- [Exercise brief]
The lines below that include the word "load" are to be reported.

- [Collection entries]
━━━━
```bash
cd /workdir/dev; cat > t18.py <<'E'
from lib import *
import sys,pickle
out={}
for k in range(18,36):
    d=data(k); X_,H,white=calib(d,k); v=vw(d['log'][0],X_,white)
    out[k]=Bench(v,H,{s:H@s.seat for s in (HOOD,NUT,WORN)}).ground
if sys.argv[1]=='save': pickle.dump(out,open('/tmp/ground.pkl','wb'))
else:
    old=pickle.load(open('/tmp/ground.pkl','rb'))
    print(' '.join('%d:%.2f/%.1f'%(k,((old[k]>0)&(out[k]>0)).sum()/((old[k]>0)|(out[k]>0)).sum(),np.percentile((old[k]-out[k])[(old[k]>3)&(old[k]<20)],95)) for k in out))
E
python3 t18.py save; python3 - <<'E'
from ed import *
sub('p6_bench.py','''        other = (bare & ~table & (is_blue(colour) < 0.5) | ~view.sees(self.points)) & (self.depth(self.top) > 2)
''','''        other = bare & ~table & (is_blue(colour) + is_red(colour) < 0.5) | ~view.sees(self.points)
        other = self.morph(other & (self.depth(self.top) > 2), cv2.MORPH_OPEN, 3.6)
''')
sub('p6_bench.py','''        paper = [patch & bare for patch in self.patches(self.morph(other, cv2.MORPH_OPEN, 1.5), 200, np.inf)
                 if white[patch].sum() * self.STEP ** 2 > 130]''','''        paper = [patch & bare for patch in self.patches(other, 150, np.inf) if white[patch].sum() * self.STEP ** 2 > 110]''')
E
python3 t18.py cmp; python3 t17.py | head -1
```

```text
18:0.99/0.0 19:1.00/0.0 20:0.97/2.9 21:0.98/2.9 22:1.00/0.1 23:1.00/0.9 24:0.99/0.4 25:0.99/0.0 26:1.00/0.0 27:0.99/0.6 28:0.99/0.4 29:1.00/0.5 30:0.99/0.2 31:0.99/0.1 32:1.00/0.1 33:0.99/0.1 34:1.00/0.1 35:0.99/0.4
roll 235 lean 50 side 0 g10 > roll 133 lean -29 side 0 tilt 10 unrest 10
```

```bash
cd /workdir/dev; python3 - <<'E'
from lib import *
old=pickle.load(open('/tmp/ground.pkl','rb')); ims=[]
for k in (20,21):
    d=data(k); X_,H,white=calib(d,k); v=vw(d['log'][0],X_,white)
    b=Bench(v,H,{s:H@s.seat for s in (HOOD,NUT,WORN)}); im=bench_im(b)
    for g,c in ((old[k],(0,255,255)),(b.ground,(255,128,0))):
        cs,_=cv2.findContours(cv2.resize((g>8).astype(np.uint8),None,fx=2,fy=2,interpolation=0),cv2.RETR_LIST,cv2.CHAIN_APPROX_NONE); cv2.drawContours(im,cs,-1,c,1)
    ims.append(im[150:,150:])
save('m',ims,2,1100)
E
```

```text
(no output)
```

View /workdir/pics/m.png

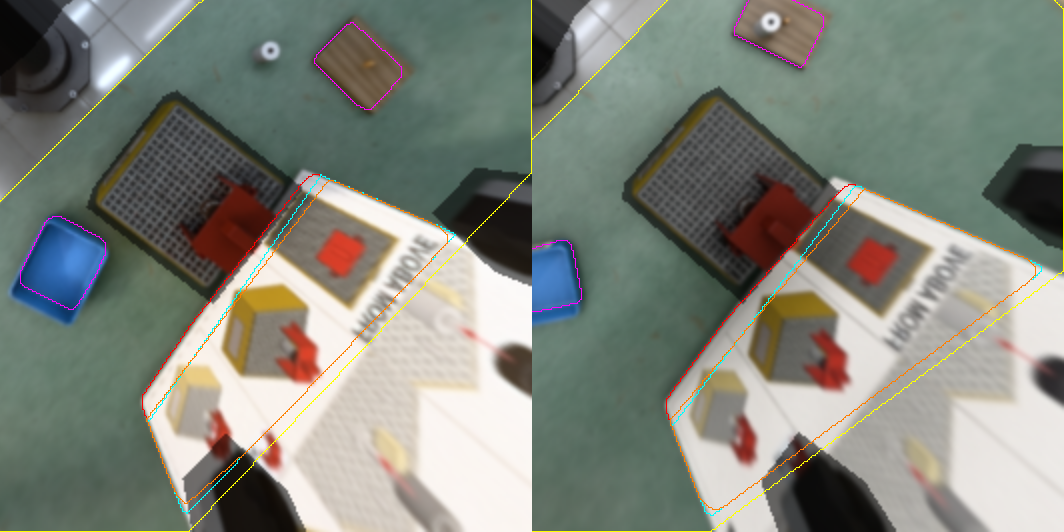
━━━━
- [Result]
    old=pickle.load(open('/tmp/ground.pkl','rb'))
old=pickle.load(open('/tmp/ground.pkl','rb')); ims=[]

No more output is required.